Nach dem Gipfel der Kanzlerin mit den Ministerpräsidenten sind viele Fragen offen. Hinzu kommt: Die Dinge, die feststehen sorgen vor allem für Kritik.
23.03.2021 - 19:23 Uhr Kommentieren
Der Spaziergang ist auch Ostern 2021 eine der wenigen erlaubten Freizeitbeschäftigungen. Quelle: mauritius images / Olaf Doering / Alamy
Leere Kneipenmeile, gut besuchtes Rheinufer

Der Spaziergang ist auch Ostern 2021 eine der wenigen erlaubten Freizeitbeschäftigungen.

(Foto: mauritius images / Olaf Doering / Alamy)

Berlin, Düsseldorf Angela Merkel (CDU) und die Ministerpräsidenten haben bis tief in die Nacht verhandelt. Doch trotz zwölfstündiger Beratungen blieb vieles vage. Klar ist: Der Lockdown wird bis zum 18. April verlängert und über Ostern verschärft. Wie genau aber diese „erweiterte Ruhezeit“ umgesetzt werden soll, was es für Unternehmen und Arbeitnehmer bedeutet, blieb zunächst offen.

Am Dienstag liefen die Beratungen zwischen Bund und Ländern weiter. Das Bundesinnenministerium wurde beauftragt, eine Regelung zu erarbeiten. Nach Aussagen von Ministerpräsidenten soll der Gründonnerstag ein Feiertag werden und sollen Unternehmen entsprechend schließen.

Kritik kam aus der Wirtschaft: „Industrieproduktion lässt sich nicht an- und abschalten wie das Licht im Ministerium“, sagte der Hauptgeschäftsführer des Chemiearbeitgeberverbands BAVC, Klaus-Peter Stiller dem Handelsblatt. Das Institut der deutschen Wirtschaft (IW) schätzt, dass ein weiterer Feiertag rund sieben Milliarden Euro Wertschöpfung kosten würde.

Angesichts der steigenden Infektionszahlen sei die beschlossene Verlängerung des Lockdowns verständlich, sagte die Wirtschaftsweise Monika Schnitzer. Für die nunmehr besonders lange geschlossenen Unternehmen verlangte sie, die bestehenden Überbrückungshilfen mit neuen Instrumenten zu ergänzen.

Tatsächlich versprechen Merkel und die Ministerpräsidenten in dem Beschluss ein „ergänzendes Hilfsinstrument“. Wie dieses aussehen soll, ist allerdings bislang noch völlig unklar.

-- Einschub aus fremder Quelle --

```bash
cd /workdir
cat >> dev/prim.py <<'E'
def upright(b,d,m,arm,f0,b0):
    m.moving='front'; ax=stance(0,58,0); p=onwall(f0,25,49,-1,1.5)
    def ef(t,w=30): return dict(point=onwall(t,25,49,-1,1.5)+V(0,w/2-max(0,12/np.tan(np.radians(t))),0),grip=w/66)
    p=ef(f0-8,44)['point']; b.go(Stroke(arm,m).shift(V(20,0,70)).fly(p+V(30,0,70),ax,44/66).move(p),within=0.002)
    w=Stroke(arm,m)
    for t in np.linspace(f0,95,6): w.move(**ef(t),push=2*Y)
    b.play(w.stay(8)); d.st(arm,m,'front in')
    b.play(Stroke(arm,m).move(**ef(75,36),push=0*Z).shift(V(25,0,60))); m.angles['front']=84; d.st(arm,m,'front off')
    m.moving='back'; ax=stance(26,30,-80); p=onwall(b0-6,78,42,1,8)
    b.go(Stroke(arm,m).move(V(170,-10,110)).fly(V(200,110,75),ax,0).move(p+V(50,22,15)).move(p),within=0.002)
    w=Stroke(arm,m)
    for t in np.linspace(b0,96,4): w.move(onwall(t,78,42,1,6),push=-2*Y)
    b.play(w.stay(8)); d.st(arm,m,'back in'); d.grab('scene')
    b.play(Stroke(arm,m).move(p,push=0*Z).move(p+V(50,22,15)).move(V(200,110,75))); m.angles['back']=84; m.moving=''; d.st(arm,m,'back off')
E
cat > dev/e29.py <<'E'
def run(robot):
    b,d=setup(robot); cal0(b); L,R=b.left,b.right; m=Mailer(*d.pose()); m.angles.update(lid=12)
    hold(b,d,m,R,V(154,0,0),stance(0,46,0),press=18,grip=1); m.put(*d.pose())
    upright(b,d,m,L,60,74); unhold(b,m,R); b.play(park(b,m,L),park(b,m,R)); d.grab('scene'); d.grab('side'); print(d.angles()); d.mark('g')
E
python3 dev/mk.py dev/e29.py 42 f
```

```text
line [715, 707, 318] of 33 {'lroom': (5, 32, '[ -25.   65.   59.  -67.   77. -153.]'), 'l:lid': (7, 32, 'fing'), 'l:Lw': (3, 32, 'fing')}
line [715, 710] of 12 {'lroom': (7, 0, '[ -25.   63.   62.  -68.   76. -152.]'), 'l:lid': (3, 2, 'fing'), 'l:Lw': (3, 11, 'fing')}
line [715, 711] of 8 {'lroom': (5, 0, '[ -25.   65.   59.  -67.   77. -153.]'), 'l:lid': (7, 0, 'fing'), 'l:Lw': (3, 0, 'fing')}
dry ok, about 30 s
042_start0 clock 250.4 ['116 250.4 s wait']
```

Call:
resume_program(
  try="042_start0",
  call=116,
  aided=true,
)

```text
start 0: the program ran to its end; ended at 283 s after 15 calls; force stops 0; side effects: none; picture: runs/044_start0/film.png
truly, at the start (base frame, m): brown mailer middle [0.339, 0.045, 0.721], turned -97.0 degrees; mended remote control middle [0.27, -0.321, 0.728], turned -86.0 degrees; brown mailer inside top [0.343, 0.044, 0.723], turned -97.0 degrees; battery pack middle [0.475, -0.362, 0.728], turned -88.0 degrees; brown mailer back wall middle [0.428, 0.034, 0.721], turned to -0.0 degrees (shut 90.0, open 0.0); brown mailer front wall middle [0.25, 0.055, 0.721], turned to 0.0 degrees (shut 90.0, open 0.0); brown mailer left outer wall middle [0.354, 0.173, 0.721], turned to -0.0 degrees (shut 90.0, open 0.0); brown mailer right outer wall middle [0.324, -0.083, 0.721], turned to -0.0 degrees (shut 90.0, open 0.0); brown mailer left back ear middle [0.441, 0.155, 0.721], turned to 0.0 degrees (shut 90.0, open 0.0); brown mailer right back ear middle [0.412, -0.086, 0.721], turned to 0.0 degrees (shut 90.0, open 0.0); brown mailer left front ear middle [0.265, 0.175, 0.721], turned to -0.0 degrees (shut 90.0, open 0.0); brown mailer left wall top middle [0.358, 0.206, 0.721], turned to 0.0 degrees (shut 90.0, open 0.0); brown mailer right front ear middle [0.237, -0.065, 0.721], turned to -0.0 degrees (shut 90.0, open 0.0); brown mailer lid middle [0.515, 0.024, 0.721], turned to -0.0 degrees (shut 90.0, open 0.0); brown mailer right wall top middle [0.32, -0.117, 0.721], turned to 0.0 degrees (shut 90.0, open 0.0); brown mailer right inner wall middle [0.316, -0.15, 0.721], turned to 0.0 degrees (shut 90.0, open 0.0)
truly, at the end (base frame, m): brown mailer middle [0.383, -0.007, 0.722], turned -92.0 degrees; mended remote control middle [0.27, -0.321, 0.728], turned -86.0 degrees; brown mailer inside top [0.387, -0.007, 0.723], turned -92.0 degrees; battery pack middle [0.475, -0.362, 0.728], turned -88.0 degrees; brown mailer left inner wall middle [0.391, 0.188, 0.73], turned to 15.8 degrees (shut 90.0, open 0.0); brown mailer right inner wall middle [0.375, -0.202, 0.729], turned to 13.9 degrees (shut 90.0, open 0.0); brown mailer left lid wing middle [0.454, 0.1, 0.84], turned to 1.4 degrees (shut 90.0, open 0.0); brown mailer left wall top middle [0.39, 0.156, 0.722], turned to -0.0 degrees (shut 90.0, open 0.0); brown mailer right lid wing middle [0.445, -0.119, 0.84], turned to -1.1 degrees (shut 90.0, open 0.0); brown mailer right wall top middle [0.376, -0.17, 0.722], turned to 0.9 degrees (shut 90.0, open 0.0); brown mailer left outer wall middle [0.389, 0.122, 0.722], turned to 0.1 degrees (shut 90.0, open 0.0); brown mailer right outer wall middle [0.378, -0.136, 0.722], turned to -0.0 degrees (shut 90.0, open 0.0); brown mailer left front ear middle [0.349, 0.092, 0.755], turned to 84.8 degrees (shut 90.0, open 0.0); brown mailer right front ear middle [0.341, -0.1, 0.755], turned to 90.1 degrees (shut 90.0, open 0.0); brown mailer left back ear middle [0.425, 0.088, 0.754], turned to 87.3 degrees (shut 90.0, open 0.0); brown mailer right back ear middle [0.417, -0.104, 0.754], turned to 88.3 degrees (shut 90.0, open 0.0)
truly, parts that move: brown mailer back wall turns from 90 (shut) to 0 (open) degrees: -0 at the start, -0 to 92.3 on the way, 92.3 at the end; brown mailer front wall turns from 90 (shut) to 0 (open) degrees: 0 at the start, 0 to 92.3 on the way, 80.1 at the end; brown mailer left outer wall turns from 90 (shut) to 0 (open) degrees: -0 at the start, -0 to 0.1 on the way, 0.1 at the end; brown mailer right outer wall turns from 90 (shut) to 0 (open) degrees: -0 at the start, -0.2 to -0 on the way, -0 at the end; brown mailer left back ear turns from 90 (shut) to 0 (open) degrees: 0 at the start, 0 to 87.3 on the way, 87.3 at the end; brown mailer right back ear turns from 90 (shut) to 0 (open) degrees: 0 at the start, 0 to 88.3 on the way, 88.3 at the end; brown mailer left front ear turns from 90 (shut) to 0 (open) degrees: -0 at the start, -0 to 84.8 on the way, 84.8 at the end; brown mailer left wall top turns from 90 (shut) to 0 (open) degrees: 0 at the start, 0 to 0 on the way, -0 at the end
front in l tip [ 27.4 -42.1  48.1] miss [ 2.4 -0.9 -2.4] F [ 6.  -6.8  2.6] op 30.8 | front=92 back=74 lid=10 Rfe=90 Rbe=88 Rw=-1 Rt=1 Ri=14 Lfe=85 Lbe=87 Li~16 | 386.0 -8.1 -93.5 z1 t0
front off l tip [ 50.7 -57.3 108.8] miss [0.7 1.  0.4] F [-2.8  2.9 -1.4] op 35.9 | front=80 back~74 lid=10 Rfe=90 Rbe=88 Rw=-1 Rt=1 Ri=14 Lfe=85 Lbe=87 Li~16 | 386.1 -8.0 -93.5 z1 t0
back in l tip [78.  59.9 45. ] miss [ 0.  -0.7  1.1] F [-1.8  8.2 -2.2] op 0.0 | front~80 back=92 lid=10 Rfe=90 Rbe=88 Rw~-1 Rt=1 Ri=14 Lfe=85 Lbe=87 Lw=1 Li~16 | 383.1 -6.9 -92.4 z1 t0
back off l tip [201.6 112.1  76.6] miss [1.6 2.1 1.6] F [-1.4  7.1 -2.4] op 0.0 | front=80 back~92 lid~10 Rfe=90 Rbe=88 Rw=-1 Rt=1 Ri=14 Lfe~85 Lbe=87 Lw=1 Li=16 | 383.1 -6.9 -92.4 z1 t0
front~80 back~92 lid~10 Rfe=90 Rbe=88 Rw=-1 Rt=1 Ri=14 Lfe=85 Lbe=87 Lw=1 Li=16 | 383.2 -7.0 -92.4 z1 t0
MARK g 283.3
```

Unklarheit über die „erweiterte Ruhezeit“

Es ist nur eine kurze Passage im Beschlusspapier von Kanzlerin Merkel und den Ministerpräsidenten. In der „erweiterten Ruhezeit“ von Gründonnerstag bis Ostermontag soll das öffentliche, private und wirtschaftliche Leben in Deutschland weitgehend heruntergefahren werden, um die dritte Welle der Pandemie zu brechen. Gründonnerstag (1. April) und Karsamstag (3. April) werden als „Ruhetage“ definiert.

„Wir sind in einer sehr, sehr ernsten Lage“, begründete Merkel die ungewöhnliche Maßnahme. Kaum war der Beschluss veröffentlicht, liefen bei den Kammern von Industrie und Handwerk die Telefone heiß. Was bedeutet das für Betriebe und Beschäftigte? Auch innerhalb der Bundesregierung musste man sich nach dem Beschluss, der in der nächtlichen Sitzung von Merkel und Kanzleramtsminister Helge Braun (CDU) in das Papier verhandelt worden war, zunächst sortieren.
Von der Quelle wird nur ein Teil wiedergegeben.